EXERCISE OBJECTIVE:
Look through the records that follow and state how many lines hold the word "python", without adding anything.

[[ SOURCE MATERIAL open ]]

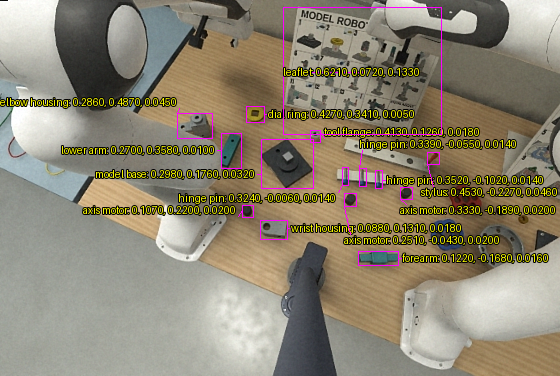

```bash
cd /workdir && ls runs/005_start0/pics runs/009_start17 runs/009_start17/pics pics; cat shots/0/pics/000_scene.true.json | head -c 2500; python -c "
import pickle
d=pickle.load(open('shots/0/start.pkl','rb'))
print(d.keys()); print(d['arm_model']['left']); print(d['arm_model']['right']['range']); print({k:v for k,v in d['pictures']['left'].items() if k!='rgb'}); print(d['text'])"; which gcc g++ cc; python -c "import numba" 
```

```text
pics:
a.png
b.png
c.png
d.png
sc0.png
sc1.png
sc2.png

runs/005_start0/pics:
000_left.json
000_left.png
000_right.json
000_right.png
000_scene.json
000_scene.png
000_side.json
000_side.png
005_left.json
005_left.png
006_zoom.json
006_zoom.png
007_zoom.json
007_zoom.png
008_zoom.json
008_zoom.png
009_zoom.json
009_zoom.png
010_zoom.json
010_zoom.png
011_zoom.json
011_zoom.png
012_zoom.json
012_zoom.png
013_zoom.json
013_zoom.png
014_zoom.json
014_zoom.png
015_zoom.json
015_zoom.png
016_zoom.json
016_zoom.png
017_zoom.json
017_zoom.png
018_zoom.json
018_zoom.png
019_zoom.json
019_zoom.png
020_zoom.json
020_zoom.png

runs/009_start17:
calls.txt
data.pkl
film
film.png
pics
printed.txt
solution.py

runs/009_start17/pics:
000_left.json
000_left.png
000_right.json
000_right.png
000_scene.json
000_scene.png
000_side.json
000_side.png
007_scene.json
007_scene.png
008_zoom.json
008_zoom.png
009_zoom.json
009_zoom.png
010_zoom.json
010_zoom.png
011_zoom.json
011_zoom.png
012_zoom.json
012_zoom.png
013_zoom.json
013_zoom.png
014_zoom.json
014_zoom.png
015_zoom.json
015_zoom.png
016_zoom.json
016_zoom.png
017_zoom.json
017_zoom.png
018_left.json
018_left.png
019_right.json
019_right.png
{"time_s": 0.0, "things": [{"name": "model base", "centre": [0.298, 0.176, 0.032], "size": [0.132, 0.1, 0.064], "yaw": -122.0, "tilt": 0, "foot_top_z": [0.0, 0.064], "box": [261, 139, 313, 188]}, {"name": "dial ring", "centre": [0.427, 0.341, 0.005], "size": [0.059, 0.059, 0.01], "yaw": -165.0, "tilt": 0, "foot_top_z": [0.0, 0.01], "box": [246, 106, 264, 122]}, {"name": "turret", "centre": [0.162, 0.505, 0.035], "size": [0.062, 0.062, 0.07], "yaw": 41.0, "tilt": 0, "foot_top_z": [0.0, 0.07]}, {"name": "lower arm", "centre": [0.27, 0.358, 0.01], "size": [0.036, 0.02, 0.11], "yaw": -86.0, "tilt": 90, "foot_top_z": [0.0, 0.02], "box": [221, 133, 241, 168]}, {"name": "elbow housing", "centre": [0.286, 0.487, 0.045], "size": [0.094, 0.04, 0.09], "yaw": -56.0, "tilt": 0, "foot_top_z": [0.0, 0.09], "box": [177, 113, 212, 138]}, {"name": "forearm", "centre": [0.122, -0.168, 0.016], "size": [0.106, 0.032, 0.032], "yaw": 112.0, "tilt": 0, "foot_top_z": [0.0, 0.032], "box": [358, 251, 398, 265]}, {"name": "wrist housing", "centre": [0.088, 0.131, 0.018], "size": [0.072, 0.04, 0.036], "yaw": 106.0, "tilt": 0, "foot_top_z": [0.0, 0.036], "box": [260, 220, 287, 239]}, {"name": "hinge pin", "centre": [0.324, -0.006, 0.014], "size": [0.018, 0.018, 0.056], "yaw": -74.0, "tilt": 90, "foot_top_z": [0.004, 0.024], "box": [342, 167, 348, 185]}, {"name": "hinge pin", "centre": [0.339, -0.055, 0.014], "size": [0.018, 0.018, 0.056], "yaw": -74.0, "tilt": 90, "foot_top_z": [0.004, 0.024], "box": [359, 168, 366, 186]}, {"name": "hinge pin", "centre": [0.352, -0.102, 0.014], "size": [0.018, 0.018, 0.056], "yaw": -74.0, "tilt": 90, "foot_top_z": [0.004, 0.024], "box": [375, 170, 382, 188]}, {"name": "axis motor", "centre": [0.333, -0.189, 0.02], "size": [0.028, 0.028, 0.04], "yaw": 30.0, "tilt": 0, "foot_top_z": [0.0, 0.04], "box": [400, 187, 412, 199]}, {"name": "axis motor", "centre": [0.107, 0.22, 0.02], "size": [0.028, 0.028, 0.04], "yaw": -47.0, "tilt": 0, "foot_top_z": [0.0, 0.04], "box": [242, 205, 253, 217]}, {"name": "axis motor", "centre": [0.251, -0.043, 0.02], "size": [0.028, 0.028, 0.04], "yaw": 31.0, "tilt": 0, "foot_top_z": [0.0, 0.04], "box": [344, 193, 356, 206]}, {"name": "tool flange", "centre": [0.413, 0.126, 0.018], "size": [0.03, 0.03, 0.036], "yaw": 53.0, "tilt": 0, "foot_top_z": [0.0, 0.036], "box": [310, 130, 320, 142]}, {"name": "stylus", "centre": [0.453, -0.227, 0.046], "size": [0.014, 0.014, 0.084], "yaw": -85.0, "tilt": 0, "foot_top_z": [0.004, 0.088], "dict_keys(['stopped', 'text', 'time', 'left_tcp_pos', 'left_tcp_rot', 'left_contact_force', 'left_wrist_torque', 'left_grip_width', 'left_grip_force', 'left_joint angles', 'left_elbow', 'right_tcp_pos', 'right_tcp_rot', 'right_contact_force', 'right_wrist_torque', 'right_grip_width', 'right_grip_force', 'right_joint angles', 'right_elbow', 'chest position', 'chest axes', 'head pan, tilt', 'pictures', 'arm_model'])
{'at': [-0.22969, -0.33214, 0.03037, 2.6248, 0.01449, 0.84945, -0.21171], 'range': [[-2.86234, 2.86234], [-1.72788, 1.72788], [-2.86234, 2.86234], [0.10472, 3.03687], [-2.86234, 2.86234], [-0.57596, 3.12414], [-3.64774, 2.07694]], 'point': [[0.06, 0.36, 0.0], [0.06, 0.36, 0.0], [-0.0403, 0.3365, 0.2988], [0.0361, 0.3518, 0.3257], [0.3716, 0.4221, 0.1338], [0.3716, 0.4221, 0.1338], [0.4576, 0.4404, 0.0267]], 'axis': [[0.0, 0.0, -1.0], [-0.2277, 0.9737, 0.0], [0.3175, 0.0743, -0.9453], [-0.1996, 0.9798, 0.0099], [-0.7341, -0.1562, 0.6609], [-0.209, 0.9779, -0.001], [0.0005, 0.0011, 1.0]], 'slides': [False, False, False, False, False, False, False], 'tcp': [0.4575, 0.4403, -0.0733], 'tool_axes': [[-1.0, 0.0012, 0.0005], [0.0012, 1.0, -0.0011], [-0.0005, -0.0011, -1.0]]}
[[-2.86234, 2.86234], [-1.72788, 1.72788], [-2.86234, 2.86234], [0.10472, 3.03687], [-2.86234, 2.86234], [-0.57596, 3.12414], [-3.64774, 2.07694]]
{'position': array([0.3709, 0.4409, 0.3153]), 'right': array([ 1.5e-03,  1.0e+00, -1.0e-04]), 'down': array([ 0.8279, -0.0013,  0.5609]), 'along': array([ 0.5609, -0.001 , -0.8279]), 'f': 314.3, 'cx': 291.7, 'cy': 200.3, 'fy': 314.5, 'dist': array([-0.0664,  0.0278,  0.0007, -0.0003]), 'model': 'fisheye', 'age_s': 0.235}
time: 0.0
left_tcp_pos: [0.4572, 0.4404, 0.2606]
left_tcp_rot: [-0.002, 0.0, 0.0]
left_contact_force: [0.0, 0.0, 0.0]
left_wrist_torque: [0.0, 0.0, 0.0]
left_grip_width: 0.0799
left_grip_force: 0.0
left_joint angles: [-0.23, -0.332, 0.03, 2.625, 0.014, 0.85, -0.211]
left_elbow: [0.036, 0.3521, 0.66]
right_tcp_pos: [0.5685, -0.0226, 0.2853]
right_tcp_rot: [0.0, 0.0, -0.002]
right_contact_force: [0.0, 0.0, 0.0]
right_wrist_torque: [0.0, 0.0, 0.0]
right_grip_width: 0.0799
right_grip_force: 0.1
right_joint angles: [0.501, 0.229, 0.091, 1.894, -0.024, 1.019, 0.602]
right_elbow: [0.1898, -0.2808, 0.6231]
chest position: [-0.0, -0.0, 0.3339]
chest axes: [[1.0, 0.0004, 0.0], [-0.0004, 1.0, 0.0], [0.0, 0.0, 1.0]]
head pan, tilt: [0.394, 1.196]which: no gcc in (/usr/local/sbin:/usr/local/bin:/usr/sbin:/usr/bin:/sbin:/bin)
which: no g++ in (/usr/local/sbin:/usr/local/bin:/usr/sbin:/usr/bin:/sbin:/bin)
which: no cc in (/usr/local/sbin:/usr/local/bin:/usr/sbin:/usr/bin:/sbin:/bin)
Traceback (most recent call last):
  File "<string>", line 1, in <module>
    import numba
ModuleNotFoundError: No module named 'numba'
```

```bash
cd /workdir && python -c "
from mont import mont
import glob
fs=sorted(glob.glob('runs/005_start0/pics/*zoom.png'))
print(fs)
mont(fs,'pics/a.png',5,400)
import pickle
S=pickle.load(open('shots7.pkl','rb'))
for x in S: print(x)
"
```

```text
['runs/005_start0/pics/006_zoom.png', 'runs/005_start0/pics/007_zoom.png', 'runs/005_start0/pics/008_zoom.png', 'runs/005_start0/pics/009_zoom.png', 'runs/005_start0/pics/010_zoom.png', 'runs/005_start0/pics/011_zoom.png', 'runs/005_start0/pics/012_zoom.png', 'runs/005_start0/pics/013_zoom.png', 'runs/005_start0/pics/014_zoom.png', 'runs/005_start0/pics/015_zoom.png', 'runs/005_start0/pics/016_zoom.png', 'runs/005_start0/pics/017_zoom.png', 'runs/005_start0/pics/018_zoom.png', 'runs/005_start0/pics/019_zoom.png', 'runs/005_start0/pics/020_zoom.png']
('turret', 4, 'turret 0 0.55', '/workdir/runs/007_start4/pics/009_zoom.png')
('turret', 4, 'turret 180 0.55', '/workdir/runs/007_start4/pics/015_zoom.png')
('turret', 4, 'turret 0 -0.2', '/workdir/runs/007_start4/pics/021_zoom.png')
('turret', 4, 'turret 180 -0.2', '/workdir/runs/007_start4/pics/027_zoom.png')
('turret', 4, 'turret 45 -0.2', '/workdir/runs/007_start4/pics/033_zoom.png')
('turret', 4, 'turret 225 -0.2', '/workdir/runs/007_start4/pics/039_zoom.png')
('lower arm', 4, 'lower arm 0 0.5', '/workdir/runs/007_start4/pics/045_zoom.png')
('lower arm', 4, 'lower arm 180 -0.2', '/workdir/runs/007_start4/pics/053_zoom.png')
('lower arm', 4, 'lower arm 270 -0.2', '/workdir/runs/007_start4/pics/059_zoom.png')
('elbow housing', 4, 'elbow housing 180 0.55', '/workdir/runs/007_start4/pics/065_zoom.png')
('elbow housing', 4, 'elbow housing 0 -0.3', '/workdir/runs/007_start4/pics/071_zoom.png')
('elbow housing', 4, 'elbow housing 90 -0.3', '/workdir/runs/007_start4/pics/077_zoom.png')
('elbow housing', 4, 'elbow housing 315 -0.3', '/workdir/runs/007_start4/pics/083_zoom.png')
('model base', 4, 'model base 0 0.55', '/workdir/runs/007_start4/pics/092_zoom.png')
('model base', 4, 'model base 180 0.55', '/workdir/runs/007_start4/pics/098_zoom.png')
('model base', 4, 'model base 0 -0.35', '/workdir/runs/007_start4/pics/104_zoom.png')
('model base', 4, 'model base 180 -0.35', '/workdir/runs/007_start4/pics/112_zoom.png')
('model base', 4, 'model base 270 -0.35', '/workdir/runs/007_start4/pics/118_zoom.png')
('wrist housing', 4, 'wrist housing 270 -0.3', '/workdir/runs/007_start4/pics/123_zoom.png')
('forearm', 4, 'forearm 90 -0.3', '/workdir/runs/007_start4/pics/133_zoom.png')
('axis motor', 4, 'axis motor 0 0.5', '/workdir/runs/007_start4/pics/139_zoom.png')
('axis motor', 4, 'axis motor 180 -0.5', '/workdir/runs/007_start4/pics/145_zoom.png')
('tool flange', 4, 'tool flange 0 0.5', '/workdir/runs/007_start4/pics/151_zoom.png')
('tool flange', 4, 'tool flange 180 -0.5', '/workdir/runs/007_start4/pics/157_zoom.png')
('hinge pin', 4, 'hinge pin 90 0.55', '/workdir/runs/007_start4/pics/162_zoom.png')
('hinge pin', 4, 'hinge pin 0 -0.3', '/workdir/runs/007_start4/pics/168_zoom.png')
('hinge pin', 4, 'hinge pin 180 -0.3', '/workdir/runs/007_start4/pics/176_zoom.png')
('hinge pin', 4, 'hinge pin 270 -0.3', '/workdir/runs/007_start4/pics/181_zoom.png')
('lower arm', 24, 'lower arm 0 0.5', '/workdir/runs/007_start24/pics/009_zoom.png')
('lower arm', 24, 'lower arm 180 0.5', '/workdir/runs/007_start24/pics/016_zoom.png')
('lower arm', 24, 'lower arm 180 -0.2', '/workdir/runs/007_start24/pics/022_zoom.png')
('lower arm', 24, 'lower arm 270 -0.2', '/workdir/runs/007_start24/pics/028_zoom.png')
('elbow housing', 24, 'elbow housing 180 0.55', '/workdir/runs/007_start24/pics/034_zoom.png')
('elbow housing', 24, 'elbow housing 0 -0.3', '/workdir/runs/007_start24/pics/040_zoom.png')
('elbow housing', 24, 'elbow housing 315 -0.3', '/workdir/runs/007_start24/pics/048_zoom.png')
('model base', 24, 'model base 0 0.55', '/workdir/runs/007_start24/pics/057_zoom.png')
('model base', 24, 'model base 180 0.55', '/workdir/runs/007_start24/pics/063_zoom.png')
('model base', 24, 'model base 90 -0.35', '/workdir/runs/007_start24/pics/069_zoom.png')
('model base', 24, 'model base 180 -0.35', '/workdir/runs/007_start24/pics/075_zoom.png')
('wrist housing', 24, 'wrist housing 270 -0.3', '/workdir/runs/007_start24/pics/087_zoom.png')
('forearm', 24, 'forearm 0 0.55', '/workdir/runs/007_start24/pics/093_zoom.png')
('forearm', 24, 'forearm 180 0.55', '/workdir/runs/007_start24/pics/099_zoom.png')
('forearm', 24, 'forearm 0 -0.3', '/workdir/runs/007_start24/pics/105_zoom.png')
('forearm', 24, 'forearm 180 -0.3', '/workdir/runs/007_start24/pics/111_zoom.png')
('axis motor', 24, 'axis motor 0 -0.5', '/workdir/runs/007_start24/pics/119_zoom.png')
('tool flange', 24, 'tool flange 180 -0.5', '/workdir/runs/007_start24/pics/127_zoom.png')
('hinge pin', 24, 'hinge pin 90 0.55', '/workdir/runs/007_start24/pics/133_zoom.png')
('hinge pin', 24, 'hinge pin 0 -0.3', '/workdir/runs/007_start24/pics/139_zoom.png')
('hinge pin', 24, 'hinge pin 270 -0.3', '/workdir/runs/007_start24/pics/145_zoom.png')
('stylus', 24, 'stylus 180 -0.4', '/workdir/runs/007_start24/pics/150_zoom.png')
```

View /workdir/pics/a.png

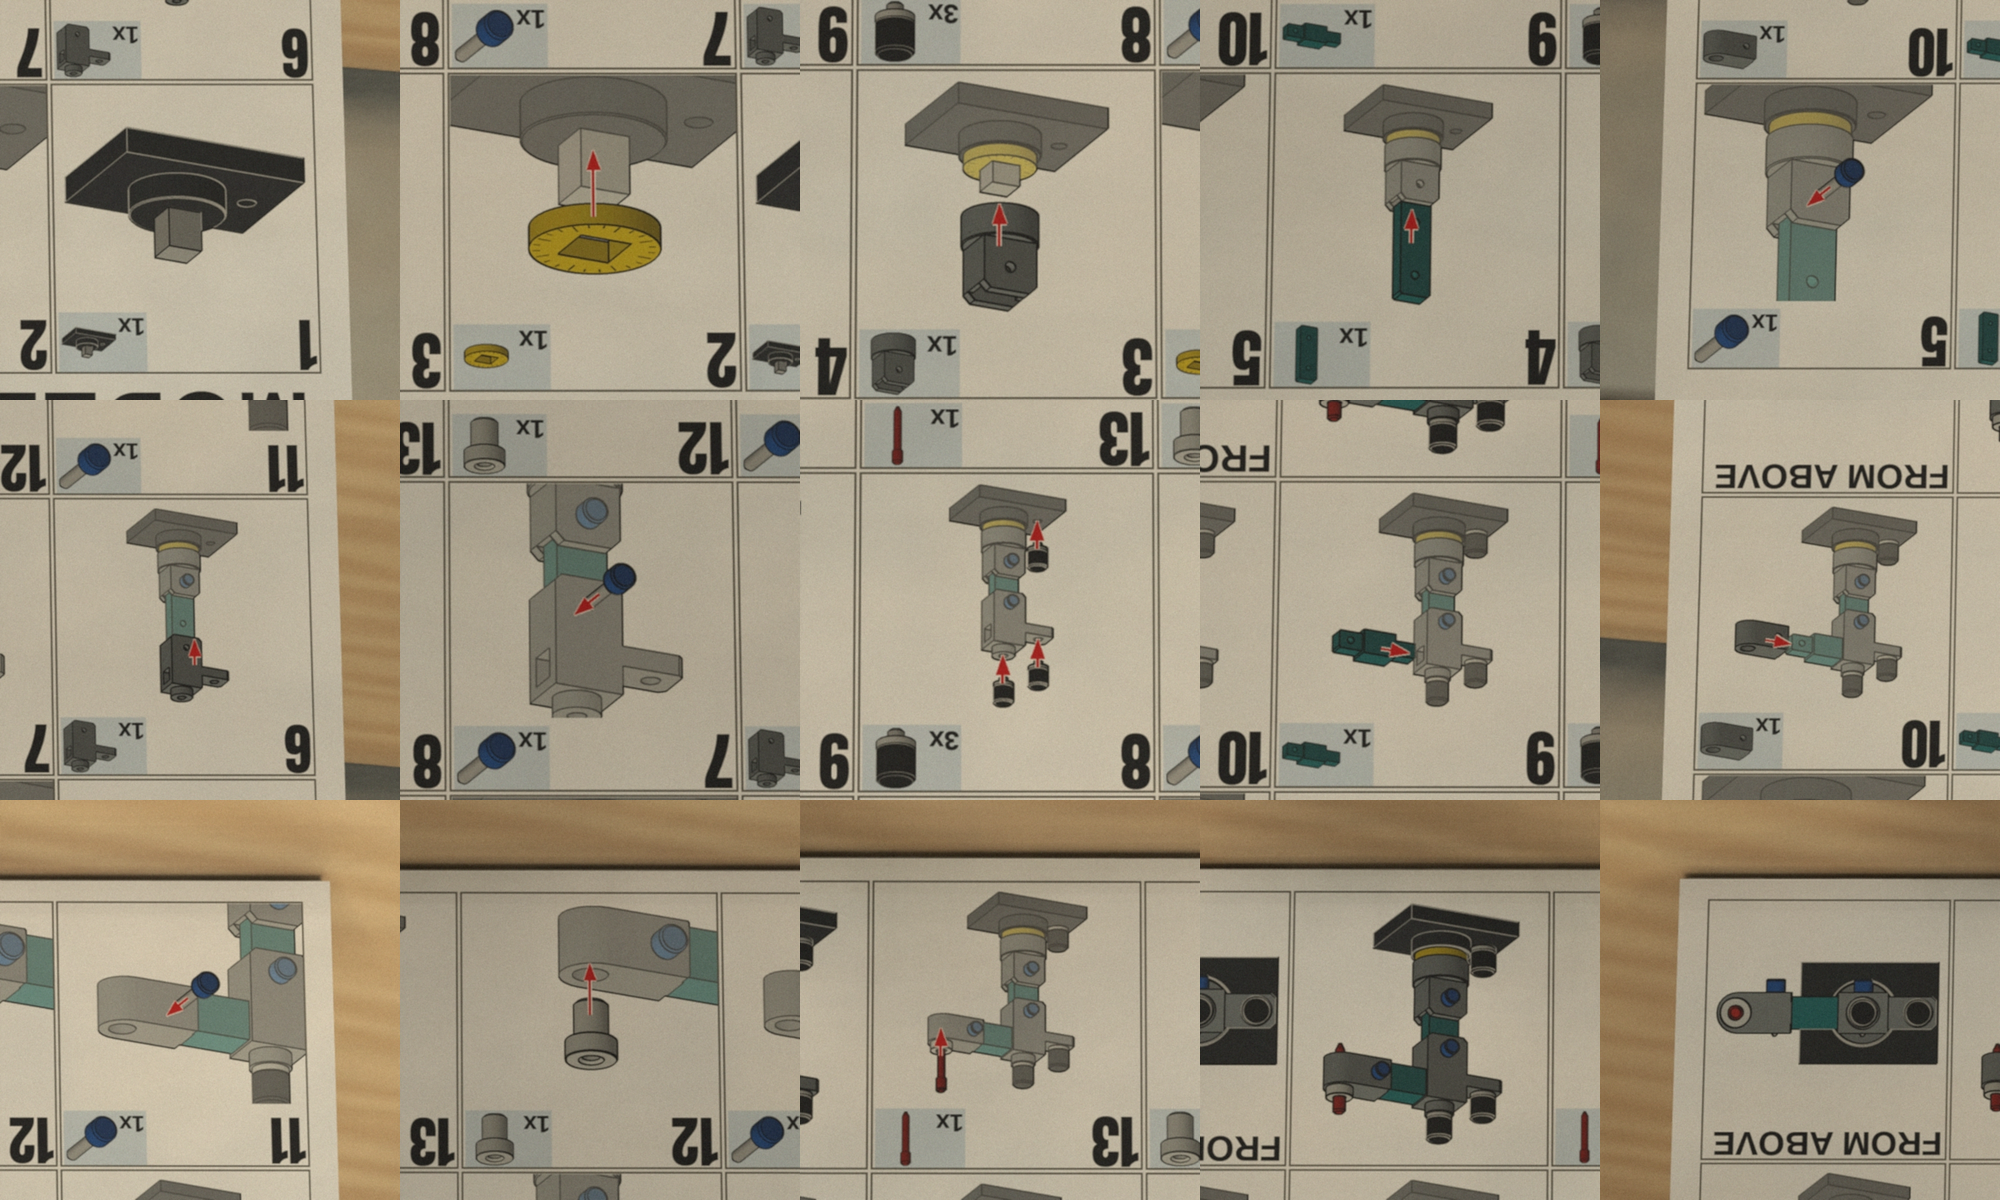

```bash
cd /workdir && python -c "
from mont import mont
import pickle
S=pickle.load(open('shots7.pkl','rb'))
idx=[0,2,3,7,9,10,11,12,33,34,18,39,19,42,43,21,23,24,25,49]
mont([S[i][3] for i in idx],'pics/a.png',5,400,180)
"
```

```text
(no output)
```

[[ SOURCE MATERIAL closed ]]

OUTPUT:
4